François Hollande vient de désigner Manuel Valls comme Premier ministre. Un choix risqué, mais qui peut apporter des solutions à certains problèmes rencontrés sous le gouvernement de Jean-Marc Ayrault. A condition que les deux protagonistes arrivent à former un attelage cohérent et obtiennent des résultats tangibles. On est un peu dans la fuite en avant, mais Hollande n'avait pas vraiment le choix.

Premier avantage, la conduite de l'action du gouvernement. C'est le coeur du job du Premier ministre : trancher, arbitrer, coordonner, recadrer. Pour cela, il faut quelqu'un qui sache tailler dans le vif, quitte à faire des mécontents. Pour cela, Valls semble plus apte que ne l'était Ayrault. Valls sait être méchant, sait frapper et n'attends pas qu'on vienne le chercher pour intervenir dans les dossiers. Comme chef d'orchestre, il donnera sans doute de bien meilleurs résultats que son prédécesseur. Et ce n'est pas un luxe, tant les couacs, causés par un défaut d'anticipation et de coordination ont été nombreux depuis 2012. Si Valls arrive à mettre fin à l'amateurisme des équipes au pouvoir, ce sera un grand pas.

Deuxième avantage, la communication et le sens politique. Là encore, pas compliqué de faire mieux qu'Ayrault, grand baron de province qui n'est pas fait pour la politique nationale de haut niveau. La comm', c'est même le métier de base de Valls, qui a plutôt bien géré celle de Lionel Jospin, entre 1997 et 2001. Or, vu la relative impuissance des politiques dans nos démocraties modernes, il ne leur reste souvent que l'arme de la communication. Valls a également un vrai sens politique et un envergure intellectuelle, qualités absolument nécessaires à ce niveau.

Par contre, ça va couiner très sérieusement à la gauche de la gauche, y compris au sein du PS. On voit déjà que les Verts quittent le navire, et que s'il y a des ministres écologistes, ce seront des seconds couteaux. En matière de solidité de la majorité, ça risque de tanguer régulièrement, car le groupe PS n'est qu'à deux voix au dessus de la majorité absolue à l'Assemblée nationale, et encore, c'est en comptant aussi les apparentés et les chevènementistes. Mais heureusement pour Hollande, le système de la cinquième république permet de passer outre la mauvaise humeur du groupe parlementaire. C'est à l'extérieur que ça va brailler, mais les députés se coucheront bien gentiment et voteront ce que l'exécutif leur demandera. La Constitution est dotée de tous les outils pour tenir le Parlement en laisse...

En nommant Valls, il prend le contrepied de ce qu'il faisait jusqu'ici.

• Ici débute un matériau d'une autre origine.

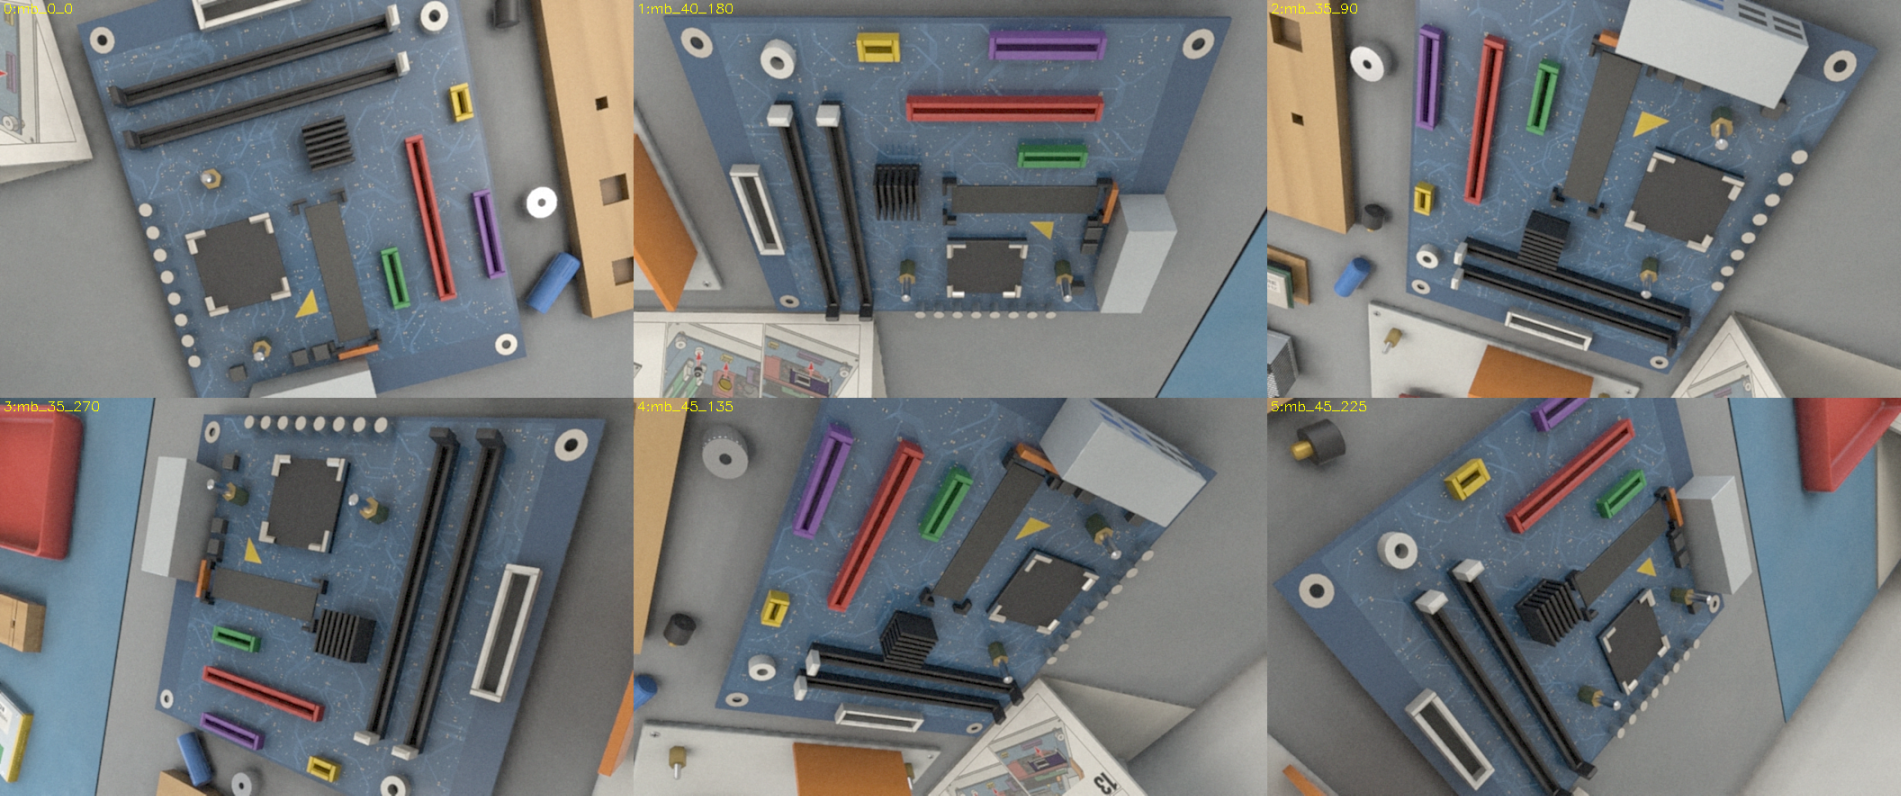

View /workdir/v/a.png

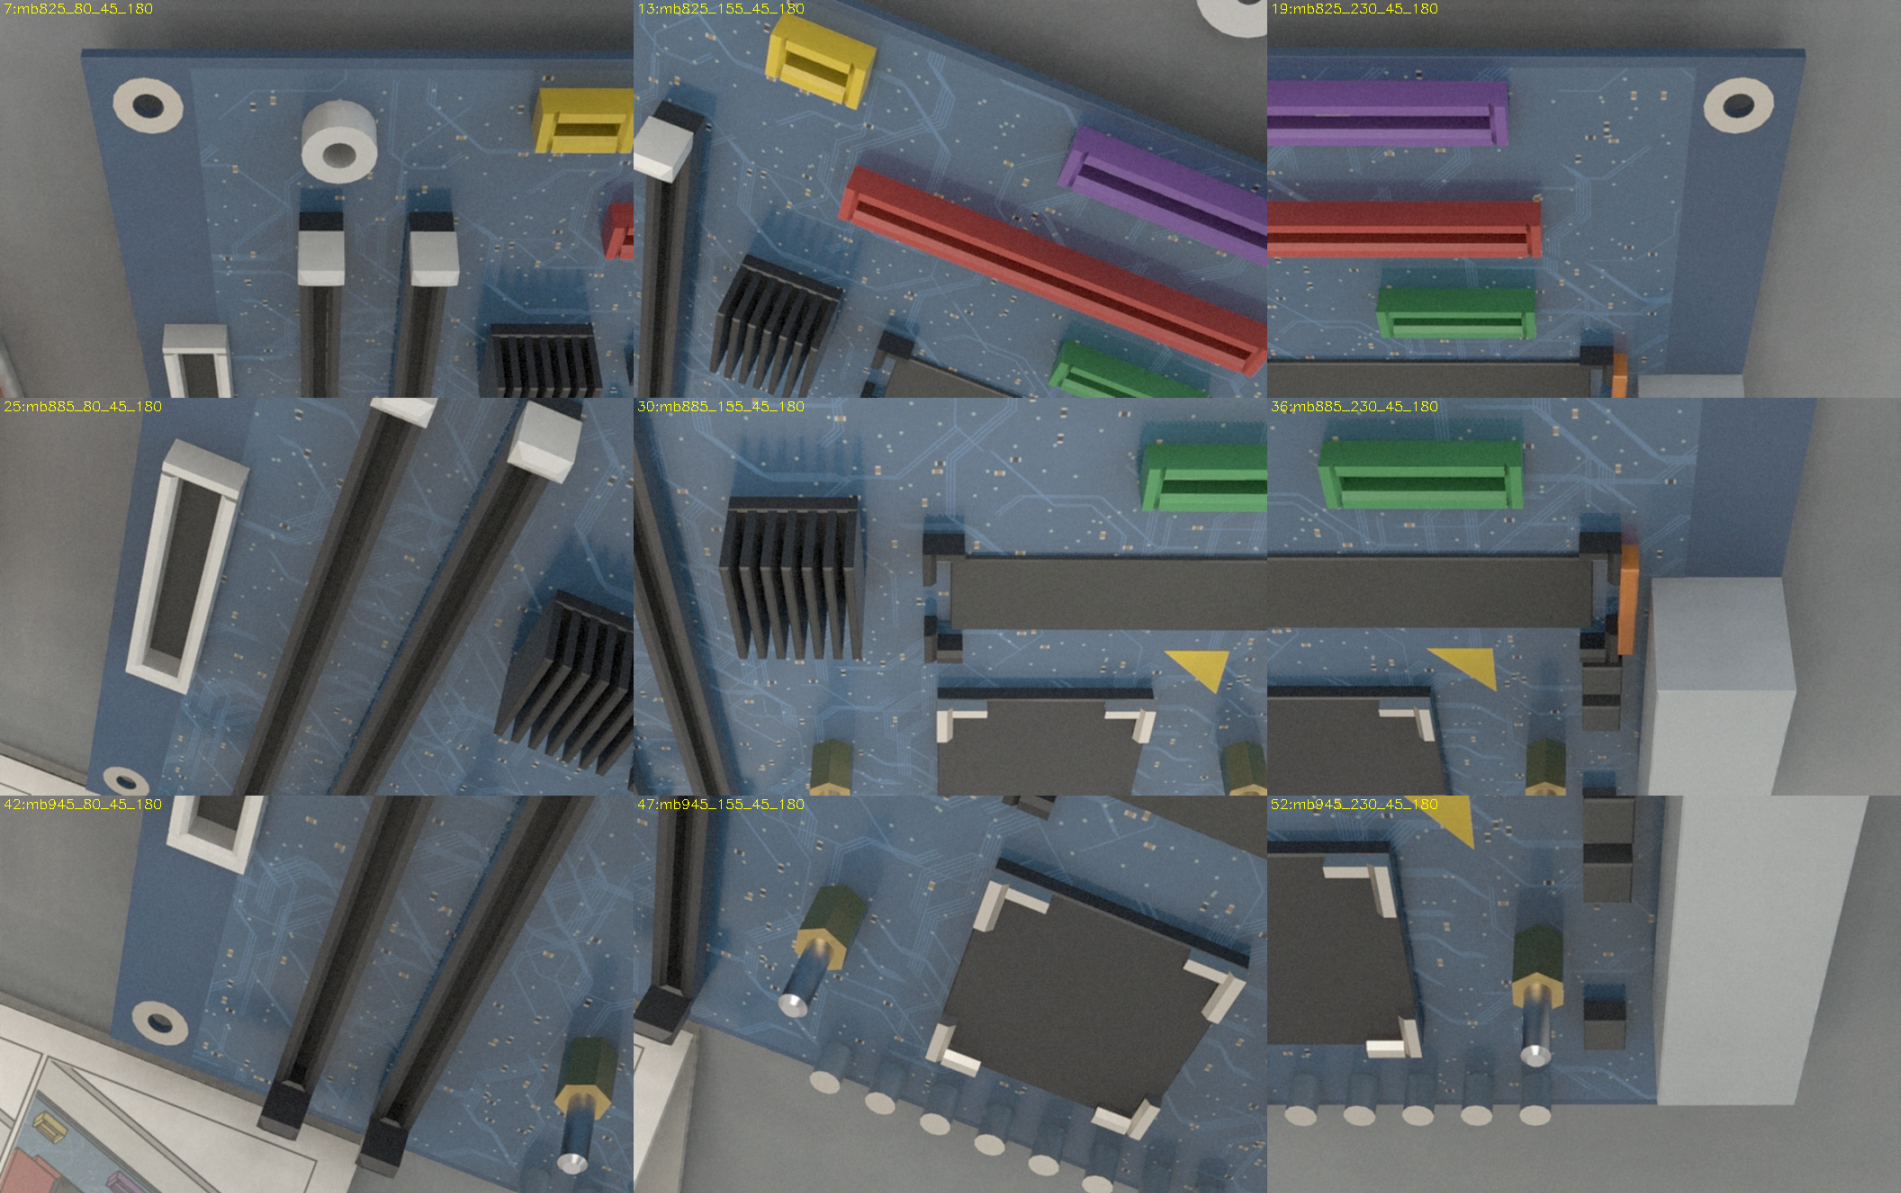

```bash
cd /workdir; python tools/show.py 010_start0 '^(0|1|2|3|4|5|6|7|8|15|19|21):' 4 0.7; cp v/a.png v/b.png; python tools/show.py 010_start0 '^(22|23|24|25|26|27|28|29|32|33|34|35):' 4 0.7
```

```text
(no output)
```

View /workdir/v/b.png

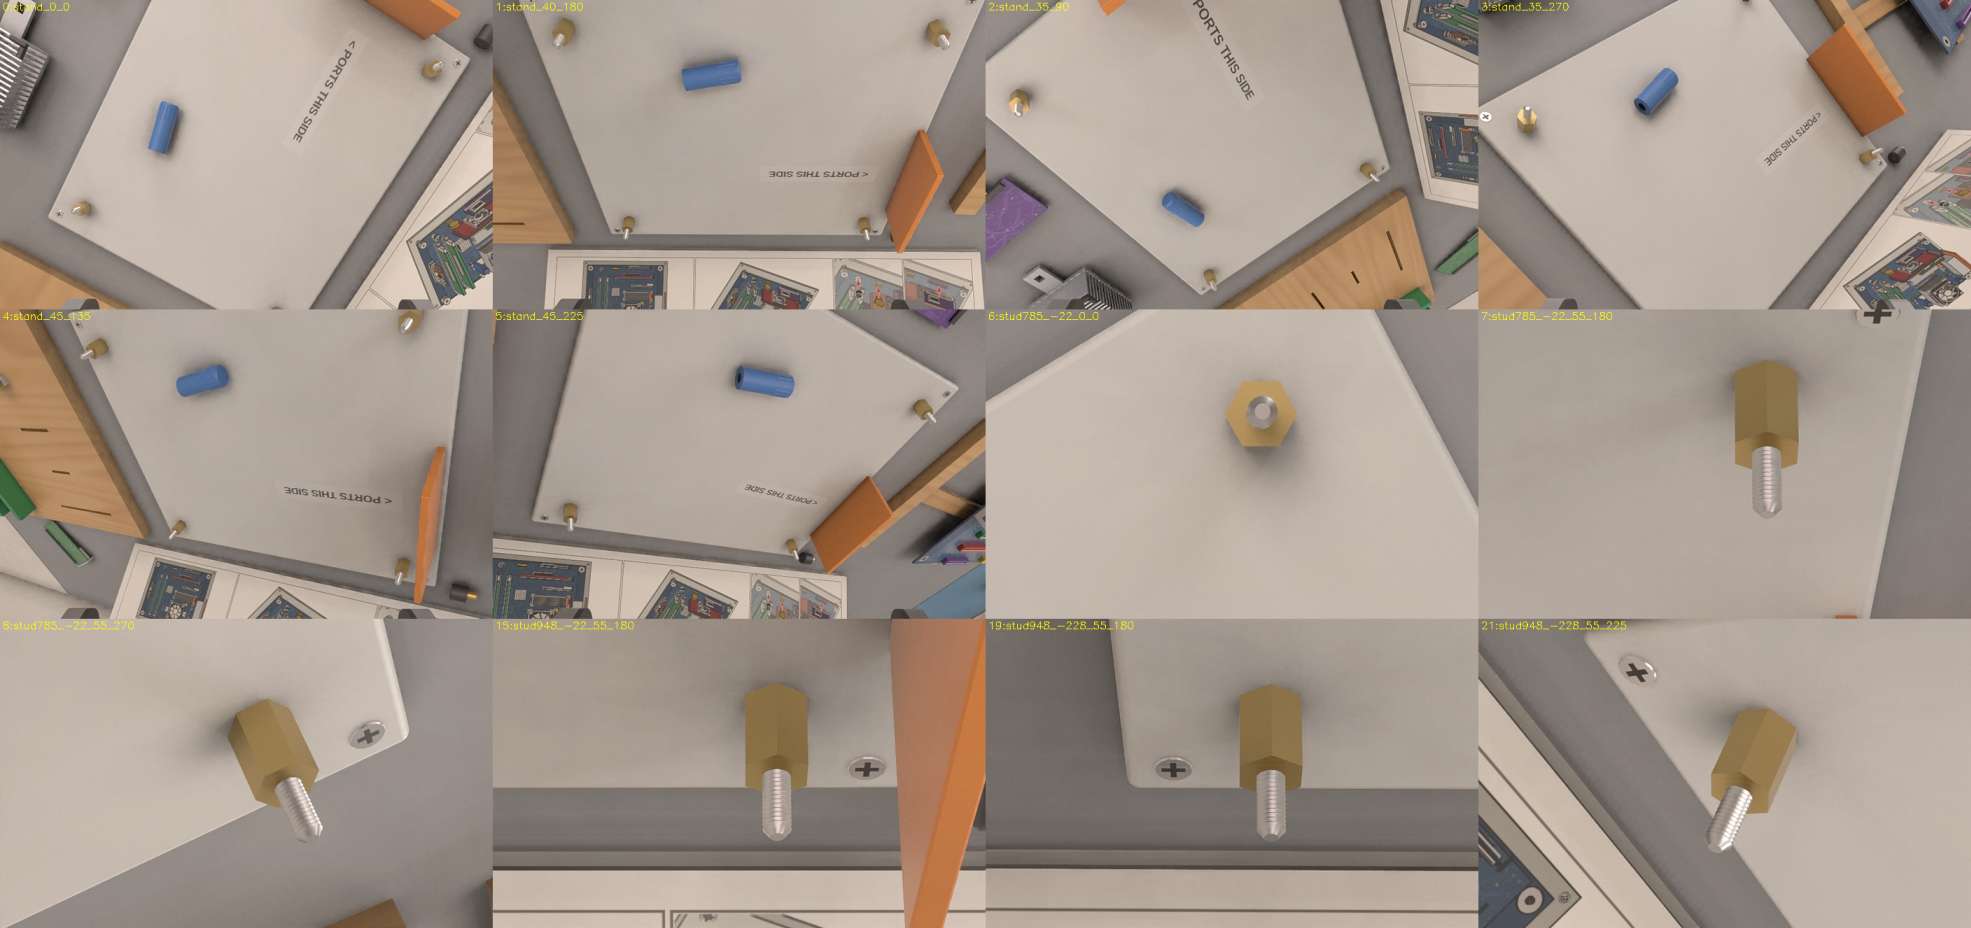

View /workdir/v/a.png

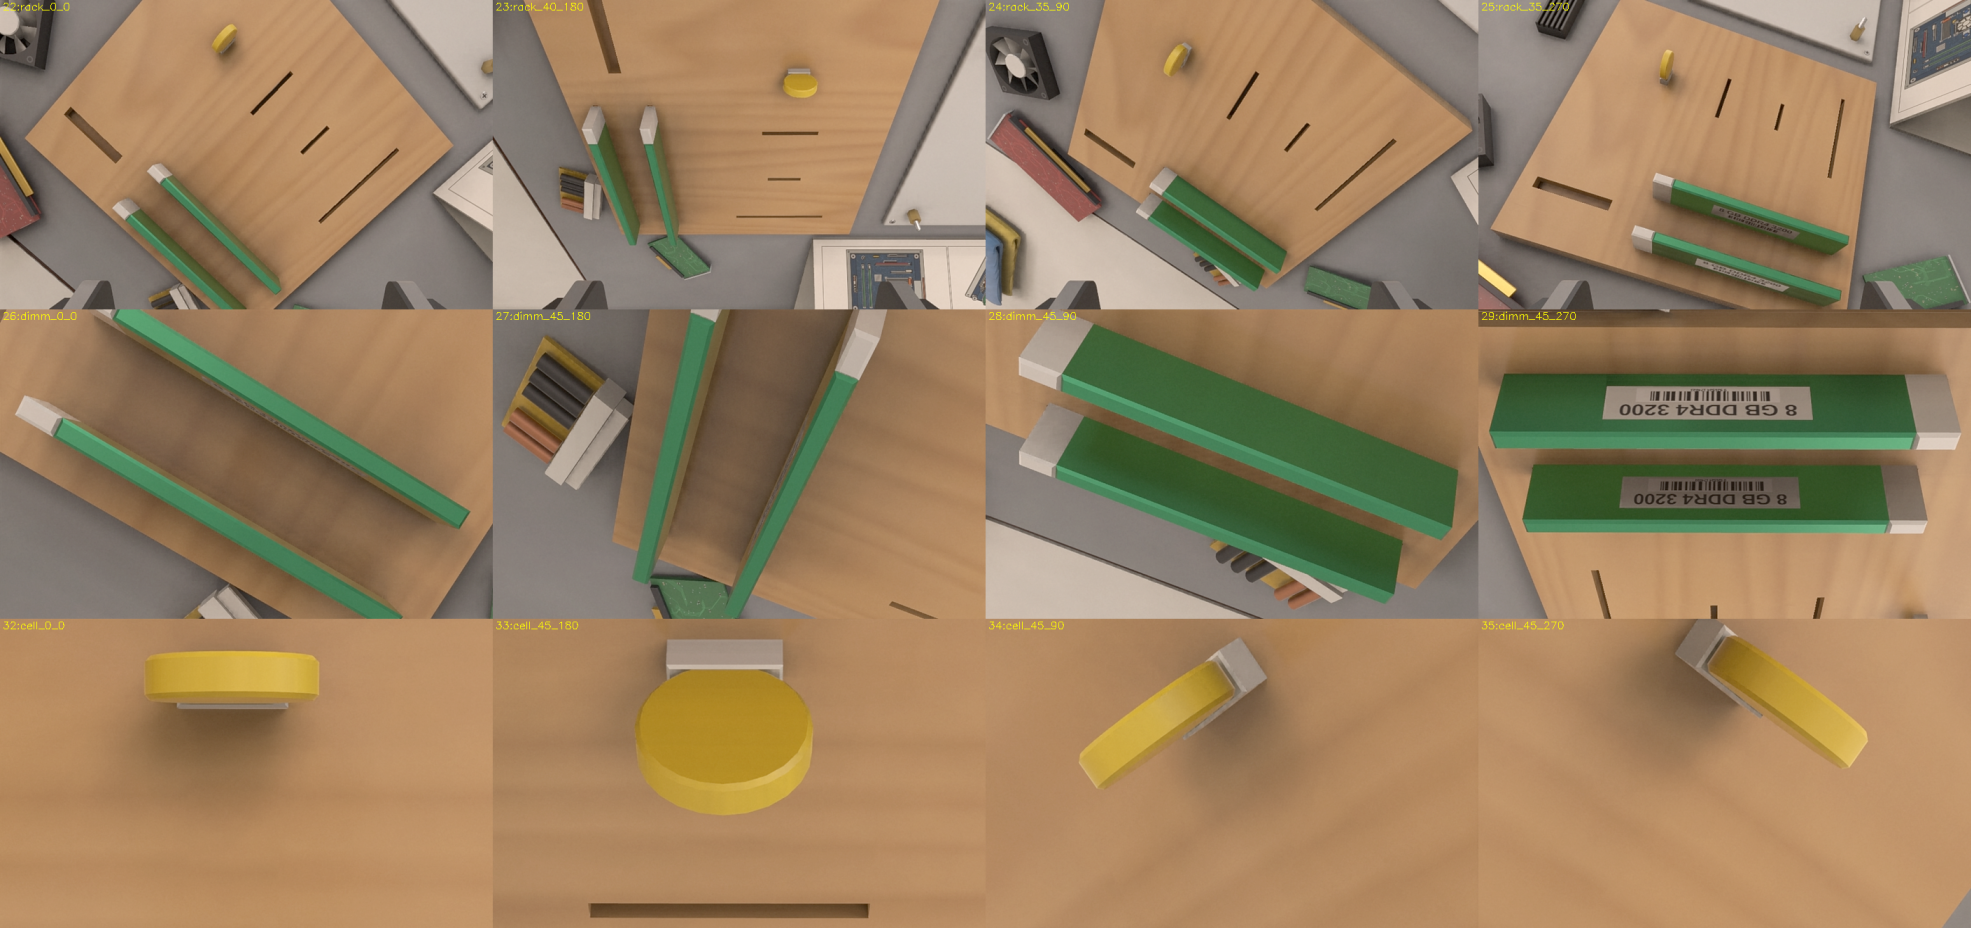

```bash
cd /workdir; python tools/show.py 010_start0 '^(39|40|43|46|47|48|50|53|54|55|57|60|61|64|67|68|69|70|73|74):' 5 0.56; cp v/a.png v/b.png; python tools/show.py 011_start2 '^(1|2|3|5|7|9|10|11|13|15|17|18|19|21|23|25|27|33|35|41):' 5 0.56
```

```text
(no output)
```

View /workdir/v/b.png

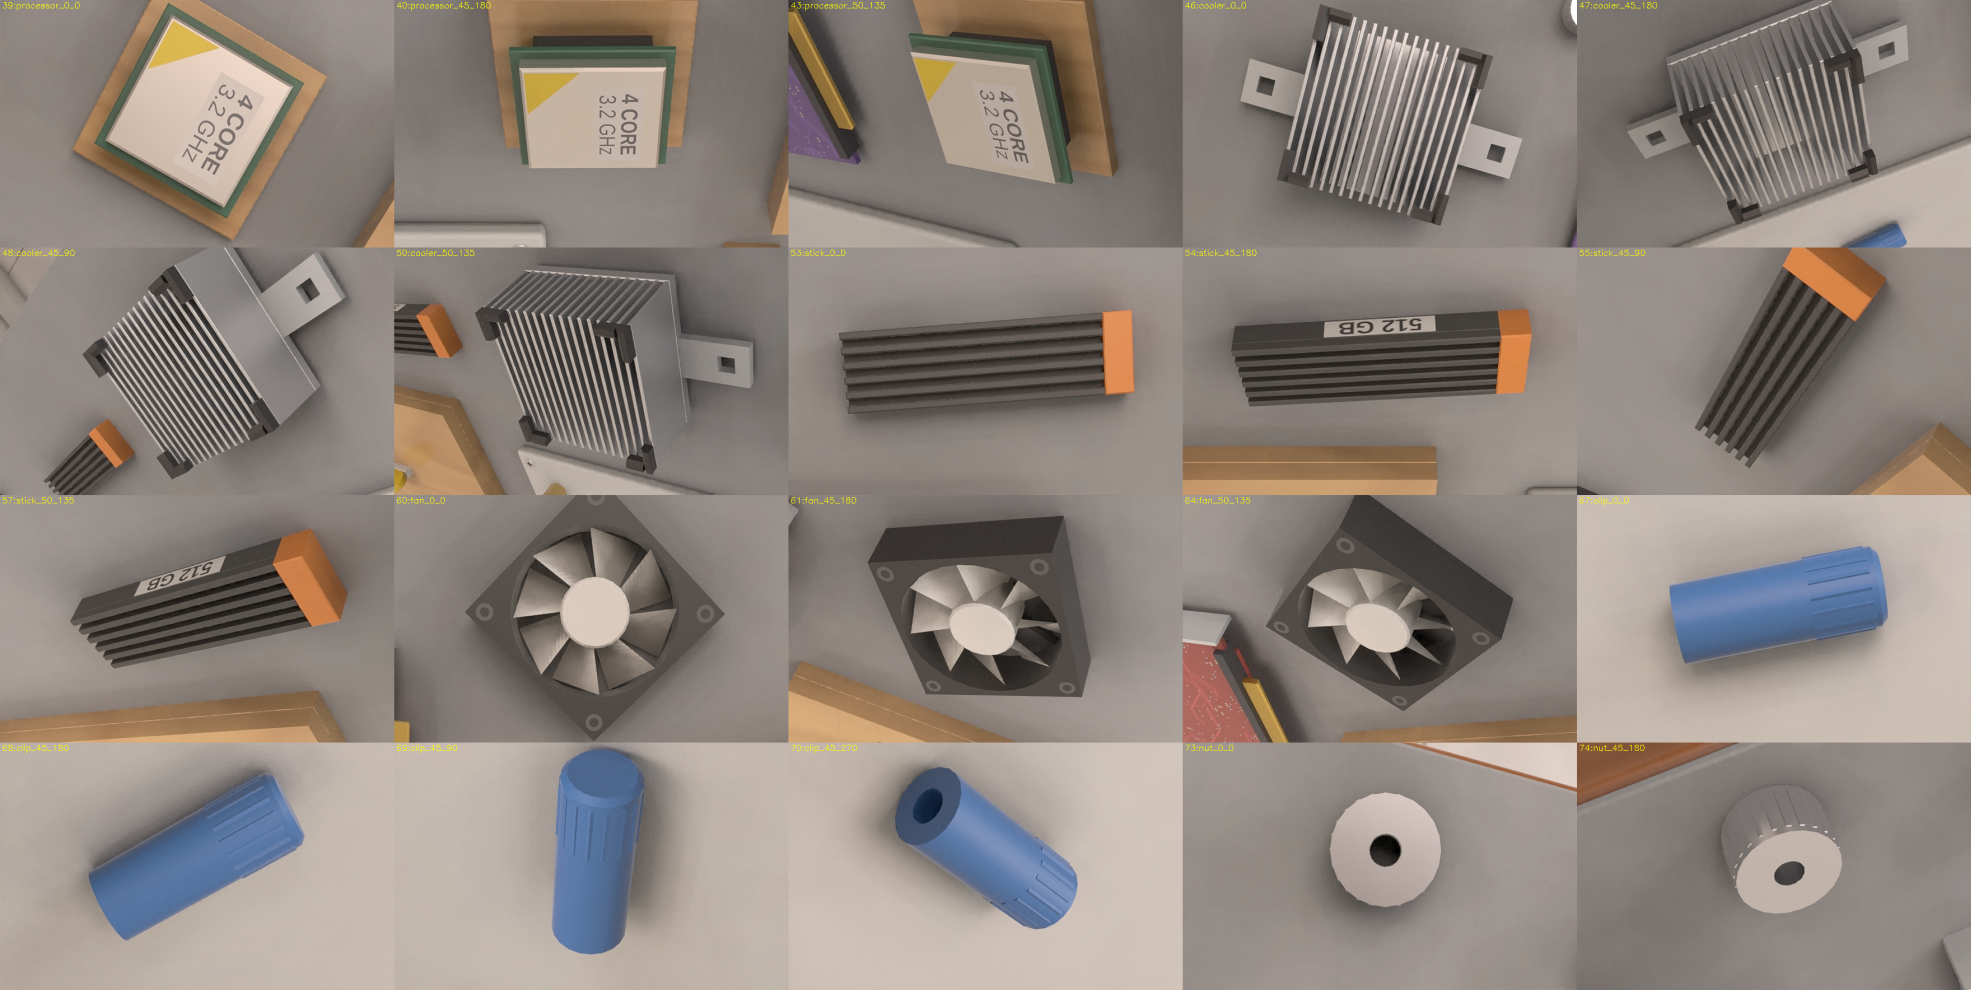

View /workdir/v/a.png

Alors qu'il gérait le gouvernement comme il gérait le PS, il passe sur un mode différent. Le gouvernement, c'est une équipe qui a un job à mener, que l'on recrute sur cette base, pas pour qu'elle soit représentative d'équilibres politiques.

Nombre de socialistes ne s'y retrouverons pas. Que ce soit sur le positionnement très à droite de Valls, ou sur la déconnexion du gouvernement et du parti. Mais ils ne feront pas tomber le gouvernement avant 2017 car cela relèverait du suicide politique. C'est sur cela que repose le pari de François Hollande.

Mais tout cela reste fragile. Hollande devra traiter ses démons personnels, apprendre à trancher en temps utiles et à ne pas court-circuiter son Premier Ministre. De son coté, Manuel Valls devra être loyal et ne pas chercher à doubler Hollande, qui reste le seul patron politique de la majorité, car c'est de son élection que tout procède. Hollande se condamne aussi à obtenir des résultats concrets, qui rendront sa réélection envisageable. Sinon, ce sera l'hallali !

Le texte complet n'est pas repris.